General information
- Type: Paraglider
- National origin: France
- Manufacturer: ITV Parapentes
- Designer: Xavier Demoury
- Status: Production completed

= ITV Proxima =

French paraglider

The ITV Proxima is a French single-place, paraglider that was designed by Xavier Demoury and produced by ITV Parapentes of Épagny, Haute-Savoie. It is now out of production.
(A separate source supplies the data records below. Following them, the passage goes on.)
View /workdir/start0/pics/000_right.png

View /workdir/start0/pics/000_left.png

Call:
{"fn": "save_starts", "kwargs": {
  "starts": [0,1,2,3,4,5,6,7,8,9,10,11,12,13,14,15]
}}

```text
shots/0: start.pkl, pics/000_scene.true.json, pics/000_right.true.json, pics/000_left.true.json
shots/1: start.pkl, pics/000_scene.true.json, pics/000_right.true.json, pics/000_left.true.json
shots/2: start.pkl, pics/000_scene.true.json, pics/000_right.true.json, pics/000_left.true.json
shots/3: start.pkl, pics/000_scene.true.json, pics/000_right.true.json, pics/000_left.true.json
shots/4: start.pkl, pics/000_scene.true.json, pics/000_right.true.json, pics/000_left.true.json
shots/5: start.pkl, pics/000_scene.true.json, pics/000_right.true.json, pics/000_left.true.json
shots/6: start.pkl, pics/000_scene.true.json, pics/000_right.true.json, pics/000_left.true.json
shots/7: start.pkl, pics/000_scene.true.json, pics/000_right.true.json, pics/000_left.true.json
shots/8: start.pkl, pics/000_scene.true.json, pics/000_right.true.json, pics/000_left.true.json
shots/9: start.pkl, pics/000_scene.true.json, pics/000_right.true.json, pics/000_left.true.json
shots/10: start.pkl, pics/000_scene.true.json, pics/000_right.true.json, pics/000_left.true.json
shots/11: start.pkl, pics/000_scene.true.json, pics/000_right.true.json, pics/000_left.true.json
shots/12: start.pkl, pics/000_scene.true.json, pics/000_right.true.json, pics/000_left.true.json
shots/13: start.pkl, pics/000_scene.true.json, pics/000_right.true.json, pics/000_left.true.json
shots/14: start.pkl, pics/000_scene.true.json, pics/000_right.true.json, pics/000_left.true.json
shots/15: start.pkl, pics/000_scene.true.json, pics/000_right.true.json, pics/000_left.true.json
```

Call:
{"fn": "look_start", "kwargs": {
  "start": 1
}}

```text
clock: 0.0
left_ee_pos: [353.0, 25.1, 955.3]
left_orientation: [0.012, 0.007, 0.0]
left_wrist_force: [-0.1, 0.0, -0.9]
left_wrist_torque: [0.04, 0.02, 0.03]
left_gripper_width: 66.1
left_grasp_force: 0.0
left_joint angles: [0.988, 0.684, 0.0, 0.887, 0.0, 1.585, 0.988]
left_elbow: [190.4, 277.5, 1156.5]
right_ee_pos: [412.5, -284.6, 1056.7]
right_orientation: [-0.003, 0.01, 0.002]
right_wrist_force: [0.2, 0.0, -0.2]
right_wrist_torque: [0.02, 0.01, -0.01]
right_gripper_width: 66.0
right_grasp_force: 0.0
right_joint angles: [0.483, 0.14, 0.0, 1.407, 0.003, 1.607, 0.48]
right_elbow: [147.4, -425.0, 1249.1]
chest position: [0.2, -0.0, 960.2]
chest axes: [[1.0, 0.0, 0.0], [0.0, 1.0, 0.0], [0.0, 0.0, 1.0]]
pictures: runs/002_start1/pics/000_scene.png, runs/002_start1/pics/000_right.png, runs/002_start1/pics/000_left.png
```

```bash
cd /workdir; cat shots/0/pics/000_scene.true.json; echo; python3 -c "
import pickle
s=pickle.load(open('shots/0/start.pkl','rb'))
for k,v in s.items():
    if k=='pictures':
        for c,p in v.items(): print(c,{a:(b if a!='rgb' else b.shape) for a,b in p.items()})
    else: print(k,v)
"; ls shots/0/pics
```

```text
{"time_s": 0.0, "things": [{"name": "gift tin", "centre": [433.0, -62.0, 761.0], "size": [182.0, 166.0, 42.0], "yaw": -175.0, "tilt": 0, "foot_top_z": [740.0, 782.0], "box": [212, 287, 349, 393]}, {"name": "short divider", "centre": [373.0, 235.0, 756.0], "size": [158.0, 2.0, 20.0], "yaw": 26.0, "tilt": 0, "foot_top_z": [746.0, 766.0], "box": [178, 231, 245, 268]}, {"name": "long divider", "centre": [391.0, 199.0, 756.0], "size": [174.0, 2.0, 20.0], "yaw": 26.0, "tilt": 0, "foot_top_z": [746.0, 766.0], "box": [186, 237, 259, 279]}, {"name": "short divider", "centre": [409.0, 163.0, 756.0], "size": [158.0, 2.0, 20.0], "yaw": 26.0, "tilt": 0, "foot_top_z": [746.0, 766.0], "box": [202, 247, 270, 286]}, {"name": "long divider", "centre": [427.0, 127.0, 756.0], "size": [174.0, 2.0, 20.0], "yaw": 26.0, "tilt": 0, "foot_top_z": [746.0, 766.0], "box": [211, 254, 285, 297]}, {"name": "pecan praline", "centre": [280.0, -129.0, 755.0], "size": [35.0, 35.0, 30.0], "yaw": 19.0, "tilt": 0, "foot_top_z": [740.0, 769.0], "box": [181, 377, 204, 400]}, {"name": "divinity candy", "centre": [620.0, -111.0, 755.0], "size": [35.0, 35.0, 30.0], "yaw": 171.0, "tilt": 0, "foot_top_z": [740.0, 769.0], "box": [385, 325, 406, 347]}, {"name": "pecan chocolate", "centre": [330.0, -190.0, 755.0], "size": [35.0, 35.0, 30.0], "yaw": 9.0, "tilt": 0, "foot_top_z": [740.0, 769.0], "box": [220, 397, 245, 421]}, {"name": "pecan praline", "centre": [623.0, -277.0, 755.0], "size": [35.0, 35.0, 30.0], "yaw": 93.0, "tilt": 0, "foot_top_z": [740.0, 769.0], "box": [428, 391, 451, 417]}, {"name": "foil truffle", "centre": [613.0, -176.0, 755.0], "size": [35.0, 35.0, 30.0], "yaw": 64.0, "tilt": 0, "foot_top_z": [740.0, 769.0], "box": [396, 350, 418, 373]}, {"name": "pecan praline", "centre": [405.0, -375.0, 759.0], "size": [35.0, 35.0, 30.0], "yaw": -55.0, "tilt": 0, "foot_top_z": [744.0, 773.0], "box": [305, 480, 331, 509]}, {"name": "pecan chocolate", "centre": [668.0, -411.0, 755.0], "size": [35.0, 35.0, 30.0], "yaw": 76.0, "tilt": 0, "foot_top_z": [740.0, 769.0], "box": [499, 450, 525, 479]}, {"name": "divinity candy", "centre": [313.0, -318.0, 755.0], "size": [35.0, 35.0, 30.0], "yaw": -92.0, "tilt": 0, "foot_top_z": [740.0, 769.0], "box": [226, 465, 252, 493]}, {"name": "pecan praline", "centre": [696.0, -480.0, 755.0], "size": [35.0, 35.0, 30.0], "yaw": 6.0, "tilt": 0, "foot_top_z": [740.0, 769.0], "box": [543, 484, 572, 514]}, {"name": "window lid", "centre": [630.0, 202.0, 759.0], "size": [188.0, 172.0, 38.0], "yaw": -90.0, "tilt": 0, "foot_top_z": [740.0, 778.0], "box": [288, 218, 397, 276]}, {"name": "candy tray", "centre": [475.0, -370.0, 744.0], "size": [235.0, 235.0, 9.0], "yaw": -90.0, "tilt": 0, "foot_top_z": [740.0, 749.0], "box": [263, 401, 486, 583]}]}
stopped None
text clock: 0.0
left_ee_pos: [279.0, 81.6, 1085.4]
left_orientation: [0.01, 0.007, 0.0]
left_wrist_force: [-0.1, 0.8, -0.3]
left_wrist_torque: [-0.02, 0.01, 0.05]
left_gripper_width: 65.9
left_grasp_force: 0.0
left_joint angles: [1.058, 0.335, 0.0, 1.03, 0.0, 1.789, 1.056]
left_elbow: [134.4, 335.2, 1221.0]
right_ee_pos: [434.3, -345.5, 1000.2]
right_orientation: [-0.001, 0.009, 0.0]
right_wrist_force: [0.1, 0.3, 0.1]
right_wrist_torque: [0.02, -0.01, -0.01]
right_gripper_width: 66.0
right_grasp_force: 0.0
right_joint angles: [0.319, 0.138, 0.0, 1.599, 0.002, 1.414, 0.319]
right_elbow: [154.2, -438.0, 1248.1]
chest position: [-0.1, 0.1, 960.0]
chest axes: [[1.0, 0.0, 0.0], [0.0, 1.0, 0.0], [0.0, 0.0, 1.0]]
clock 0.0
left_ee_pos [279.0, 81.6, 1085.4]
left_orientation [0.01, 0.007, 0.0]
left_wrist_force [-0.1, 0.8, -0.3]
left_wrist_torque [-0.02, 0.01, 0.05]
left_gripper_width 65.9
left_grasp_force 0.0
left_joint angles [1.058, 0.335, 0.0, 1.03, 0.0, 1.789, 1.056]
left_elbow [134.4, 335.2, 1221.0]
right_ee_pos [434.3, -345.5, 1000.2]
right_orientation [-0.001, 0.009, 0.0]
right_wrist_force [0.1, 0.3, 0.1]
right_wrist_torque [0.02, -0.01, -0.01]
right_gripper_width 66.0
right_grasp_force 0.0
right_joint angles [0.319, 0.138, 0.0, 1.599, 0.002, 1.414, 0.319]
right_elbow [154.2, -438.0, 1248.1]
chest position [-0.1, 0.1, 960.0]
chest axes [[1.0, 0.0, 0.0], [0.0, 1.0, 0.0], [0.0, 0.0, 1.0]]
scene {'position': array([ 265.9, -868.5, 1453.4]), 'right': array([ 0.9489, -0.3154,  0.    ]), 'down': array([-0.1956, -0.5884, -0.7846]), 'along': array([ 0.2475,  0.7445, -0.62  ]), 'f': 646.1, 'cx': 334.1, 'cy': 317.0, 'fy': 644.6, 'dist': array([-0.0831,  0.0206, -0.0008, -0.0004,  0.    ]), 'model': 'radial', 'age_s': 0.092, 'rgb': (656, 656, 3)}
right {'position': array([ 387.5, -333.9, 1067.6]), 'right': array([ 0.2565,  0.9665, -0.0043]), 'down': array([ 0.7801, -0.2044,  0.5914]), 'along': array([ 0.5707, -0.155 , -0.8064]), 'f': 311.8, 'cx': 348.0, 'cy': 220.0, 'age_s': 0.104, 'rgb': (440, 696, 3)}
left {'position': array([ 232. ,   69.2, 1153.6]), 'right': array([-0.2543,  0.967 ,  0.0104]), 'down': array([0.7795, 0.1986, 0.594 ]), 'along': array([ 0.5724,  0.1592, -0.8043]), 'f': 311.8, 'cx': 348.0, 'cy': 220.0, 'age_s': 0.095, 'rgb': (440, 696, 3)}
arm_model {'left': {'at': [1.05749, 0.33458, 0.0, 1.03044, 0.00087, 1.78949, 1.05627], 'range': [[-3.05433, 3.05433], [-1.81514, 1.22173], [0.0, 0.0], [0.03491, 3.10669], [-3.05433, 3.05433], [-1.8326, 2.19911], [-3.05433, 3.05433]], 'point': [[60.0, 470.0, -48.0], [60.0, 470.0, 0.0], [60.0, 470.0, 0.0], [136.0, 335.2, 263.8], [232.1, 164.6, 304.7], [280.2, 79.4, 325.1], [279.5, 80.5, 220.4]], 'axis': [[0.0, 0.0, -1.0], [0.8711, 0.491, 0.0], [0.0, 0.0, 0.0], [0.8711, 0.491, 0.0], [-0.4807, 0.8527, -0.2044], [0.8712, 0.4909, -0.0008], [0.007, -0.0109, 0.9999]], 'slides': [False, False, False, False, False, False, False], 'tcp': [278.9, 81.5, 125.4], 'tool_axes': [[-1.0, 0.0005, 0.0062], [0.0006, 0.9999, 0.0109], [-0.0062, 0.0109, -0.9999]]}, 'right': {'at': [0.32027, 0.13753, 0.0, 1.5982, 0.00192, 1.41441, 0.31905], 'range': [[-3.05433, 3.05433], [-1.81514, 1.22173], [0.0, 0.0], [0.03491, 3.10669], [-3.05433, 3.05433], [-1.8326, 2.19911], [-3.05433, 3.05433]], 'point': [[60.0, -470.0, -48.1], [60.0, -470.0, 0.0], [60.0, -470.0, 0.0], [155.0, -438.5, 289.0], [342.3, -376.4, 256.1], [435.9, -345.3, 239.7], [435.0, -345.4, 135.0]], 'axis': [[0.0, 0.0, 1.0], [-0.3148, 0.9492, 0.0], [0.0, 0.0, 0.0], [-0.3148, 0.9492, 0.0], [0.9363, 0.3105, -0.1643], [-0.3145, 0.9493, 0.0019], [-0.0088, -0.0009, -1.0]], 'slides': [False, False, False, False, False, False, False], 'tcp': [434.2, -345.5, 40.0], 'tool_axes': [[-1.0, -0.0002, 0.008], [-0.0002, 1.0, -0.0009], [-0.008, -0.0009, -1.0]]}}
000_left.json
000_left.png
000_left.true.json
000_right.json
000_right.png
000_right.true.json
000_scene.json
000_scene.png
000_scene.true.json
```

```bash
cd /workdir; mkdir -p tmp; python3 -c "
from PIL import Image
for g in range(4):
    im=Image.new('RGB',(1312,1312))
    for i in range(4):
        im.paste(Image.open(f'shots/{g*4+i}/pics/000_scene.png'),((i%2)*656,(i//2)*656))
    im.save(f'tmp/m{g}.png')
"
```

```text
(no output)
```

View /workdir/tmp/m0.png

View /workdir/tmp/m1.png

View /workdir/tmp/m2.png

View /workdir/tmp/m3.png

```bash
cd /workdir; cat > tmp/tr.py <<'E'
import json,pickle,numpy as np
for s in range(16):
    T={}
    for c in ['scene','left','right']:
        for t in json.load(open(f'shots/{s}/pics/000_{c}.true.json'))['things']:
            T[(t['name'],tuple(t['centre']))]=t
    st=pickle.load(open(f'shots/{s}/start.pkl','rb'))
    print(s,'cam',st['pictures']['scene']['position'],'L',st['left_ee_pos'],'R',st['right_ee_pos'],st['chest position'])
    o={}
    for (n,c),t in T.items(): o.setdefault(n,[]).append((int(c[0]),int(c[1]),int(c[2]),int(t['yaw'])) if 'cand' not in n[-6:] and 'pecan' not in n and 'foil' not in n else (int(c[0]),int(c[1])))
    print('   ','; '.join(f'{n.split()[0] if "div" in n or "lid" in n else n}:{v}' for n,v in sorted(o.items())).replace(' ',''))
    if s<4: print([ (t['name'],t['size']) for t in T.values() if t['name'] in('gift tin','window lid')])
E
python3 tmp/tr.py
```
==Design and development==
The Proxima was designed as a beginner glider. The models are each named for their approximate wing area in square metres.

==Variants==
- Proxima 24
Extra small-sized model for lighter pilots. Its 10.40 m span wing has a wing area of 23.7 m2, 36 cells and the aspect ratio is 4.58:1. The pilot weight range is 50 to 70 kg. The glider model is CEN Standard certified.
- Proxima 26
Small-sized model for lighter pilots. Its 10.90 m span wing has a wing area of 25.8 m2, 36 cells and the aspect ratio is 4.58:1. The pilot weight range is 70 to 90 kg. The glider model is CEN Standard certified.
- Proxima 28
Mid-sized model for medium-weight pilots. Its 11.32 m span wing has a wing area of 28 m2, 36 cells and the aspect ratio is 4.58:1. The pilot weight range is 90 to 110 kg. The glider model is CEN Standard certified.
- Proxima 31
Large-sized model for heavier pilots. Its 12.40 m span wing has a wing area of 31.05 m2, 36 cells and the aspect ratio is 4.58:1. The pilot weight range is 110 to 140 kg. The glider model is CEN Standard certified.